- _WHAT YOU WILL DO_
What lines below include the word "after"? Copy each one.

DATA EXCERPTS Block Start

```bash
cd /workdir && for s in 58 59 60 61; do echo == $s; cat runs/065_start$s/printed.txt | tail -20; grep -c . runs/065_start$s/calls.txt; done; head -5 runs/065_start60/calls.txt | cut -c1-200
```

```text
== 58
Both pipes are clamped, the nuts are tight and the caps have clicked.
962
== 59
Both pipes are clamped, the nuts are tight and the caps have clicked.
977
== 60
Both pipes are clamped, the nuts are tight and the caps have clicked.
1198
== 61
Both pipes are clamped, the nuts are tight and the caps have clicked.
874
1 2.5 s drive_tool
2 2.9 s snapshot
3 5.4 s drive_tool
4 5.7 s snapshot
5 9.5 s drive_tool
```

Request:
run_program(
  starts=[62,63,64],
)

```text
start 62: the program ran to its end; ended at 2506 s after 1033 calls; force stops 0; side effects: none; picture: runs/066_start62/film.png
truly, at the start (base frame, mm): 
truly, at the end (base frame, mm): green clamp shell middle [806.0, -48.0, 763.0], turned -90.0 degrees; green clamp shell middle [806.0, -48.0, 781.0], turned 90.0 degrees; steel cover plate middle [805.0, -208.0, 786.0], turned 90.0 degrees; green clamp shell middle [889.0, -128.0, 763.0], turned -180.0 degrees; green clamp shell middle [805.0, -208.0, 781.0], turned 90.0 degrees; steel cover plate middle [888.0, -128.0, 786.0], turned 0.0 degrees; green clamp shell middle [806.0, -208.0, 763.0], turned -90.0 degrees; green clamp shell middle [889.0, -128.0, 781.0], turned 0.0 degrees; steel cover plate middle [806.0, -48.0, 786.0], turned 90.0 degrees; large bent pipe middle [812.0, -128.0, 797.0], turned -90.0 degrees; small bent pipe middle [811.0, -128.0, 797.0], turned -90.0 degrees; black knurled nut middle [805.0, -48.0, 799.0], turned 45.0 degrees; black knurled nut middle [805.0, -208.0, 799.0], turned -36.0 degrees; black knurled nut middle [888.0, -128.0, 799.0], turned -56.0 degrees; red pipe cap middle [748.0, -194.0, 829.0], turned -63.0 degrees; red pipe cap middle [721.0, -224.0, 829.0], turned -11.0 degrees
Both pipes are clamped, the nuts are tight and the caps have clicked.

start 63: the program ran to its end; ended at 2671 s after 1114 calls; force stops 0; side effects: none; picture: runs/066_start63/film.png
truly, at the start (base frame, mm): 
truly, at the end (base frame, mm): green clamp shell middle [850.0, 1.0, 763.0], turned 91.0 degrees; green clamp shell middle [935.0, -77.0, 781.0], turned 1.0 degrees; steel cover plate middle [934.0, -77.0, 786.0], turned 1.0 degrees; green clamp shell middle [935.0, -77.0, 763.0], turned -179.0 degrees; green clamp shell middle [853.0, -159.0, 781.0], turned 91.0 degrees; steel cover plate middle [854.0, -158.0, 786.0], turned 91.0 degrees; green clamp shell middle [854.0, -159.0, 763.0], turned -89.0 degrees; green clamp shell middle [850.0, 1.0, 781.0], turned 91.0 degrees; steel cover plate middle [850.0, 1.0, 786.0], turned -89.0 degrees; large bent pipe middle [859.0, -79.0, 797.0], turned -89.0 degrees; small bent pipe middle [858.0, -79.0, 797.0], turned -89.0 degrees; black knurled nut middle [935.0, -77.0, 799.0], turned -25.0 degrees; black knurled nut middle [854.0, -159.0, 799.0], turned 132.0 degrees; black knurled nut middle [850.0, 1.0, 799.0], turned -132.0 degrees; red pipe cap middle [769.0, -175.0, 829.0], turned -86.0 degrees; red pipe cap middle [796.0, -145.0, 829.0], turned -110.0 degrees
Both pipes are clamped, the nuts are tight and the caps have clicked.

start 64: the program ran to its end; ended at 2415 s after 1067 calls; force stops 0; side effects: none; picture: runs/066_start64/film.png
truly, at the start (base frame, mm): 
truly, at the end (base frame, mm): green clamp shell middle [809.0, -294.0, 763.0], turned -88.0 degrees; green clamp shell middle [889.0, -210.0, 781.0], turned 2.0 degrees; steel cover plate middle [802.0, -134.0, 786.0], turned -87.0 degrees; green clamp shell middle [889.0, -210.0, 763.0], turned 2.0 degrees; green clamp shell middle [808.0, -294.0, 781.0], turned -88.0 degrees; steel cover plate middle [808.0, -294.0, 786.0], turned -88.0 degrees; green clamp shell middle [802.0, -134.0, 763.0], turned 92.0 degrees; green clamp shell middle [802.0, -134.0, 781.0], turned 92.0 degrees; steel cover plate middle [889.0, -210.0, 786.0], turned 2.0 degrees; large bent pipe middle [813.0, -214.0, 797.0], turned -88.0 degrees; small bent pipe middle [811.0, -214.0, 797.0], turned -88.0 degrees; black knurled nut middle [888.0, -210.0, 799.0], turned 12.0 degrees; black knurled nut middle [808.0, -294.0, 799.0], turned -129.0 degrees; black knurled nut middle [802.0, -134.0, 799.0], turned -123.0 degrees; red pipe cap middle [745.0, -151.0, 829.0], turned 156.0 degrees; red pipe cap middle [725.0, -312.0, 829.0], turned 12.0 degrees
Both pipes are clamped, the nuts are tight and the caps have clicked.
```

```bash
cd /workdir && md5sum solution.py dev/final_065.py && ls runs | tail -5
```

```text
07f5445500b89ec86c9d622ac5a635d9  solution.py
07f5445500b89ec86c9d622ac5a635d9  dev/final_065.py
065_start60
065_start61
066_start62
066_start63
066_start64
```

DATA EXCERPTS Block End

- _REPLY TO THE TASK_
start 62: the program ran to its end; ended at 2506 s after 1033 calls; force stops 0; side effects: none; picture: runs/066_start62/film.png
start 63: the program ran to its end; ended at 2671 s after 1114 calls; force stops 0; side effects: none; picture: runs/066_start63/film.png
start 64: the program ran to its end; ended at 2415 s after 1067 calls; force stops 0; side effects: none; picture: runs/066_start64/film.png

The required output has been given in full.